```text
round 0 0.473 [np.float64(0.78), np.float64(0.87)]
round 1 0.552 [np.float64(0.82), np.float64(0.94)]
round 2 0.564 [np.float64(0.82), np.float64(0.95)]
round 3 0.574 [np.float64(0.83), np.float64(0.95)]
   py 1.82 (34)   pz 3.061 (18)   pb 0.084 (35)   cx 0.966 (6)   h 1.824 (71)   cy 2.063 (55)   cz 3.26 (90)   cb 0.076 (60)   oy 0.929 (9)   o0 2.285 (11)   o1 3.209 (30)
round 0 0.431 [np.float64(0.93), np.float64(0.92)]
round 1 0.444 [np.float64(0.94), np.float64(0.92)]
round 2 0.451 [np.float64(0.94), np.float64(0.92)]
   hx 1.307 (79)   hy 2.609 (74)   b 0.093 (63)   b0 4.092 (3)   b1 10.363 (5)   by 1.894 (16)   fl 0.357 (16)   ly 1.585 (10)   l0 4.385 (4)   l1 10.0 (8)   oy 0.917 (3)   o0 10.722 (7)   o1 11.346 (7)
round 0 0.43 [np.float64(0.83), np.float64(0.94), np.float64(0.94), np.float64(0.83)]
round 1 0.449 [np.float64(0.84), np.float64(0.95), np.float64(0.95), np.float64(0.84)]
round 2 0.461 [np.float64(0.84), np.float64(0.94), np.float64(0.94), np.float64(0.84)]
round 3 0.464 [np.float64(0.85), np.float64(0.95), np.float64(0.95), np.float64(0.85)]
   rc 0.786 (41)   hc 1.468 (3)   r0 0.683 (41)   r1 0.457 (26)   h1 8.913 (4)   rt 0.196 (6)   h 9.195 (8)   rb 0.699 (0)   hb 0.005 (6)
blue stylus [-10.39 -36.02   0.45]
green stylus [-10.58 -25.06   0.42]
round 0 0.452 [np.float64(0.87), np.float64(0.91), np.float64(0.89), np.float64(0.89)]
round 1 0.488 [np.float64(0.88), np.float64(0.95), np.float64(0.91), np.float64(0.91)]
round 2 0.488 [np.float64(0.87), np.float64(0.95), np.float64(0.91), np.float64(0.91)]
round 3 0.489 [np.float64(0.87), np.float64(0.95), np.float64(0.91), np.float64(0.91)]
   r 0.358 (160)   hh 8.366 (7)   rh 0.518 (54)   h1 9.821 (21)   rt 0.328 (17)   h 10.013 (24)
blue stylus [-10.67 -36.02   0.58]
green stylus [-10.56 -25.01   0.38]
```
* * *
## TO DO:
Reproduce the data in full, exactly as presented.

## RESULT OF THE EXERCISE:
```text
round 0 0.473 [np.float64(0.78), np.float64(0.87)]
round 1 0.552 [np.float64(0.82), np.float64(0.94)]
round 2 0.564 [np.float64(0.82), np.float64(0.95)]
round 3 0.574 [np.float64(0.83), np.float64(0.95)]
   py 1.82 (34)   pz 3.061 (18)   pb 0.084 (35)   cx 0.966 (6)   h 1.824 (71)   cy 2.063 (55)   cz 3.26 (90)   cb 0.076 (60)   oy 0.929 (9)   o0 2.285 (11)   o1 3.209 (30)
round 0 0.431 [np.float64(0.93), np.float64(0.92)]
round 1 0.444 [np.float64(0.94), np.float64(0.92)]
round 2 0.451 [np.float64(0.94), np.float64(0.92)]
   hx 1.307 (79)   hy 2.609 (74)   b 0.093 (63)   b0 4.092 (3)   b1 10.363 (5)   by 1.894 (16)   fl 0.357 (16)   ly 1.585 (10)   l0 4.385 (4)   l1 10.0 (8)   oy 0.917 (3)   o0 10.722 (7)   o1 11.346 (7)
round 0 0.43 [np.float64(0.83), np.float64(0.94), np.float64(0.94), np.float64(0.83)]
round 1 0.449 [np.float64(0.84), np.float64(0.95), np.float64(0.95), np.float64(0.84)]
round 2 0.461 [np.float64(0.84), np.float64(0.94), np.float64(0.94), np.float64(0.84)]
round 3 0.464 [np.float64(0.85), np.float64(0.95), np.float64(0.95), np.float64(0.85)]
   rc 0.786 (41)   hc 1.468 (3)   r0 0.683 (41)   r1 0.457 (26)   h1 8.913 (4)   rt 0.196 (6)   h 9.195 (8)   rb 0.699 (0)   hb 0.005 (6)
blue stylus [-10.39 -36.02   0.45]
green stylus [-10.58 -25.06   0.42]
round 0 0.452 [np.float64(0.87), np.float64(0.91), np.float64(0.89), np.float64(0.89)]
round 1 0.488 [np.float64(0.88), np.float64(0.95), np.float64(0.91), np.float64(0.91)]
round 2 0.488 [np.float64(0.87), np.float64(0.95), np.float64(0.91), np.float64(0.91)]
round 3 0.489 [np.float64(0.87), np.float64(0.95), np.float64(0.91), np.float64(0.91)]
   r 0.358 (160)   hh 8.366 (7)   rh 0.518 (54)   h1 9.821 (21)   rt 0.328 (17)   h 10.013 (24)
blue stylus [-10.67 -36.02   0.58]
green stylus [-10.56 -25.01   0.38]
```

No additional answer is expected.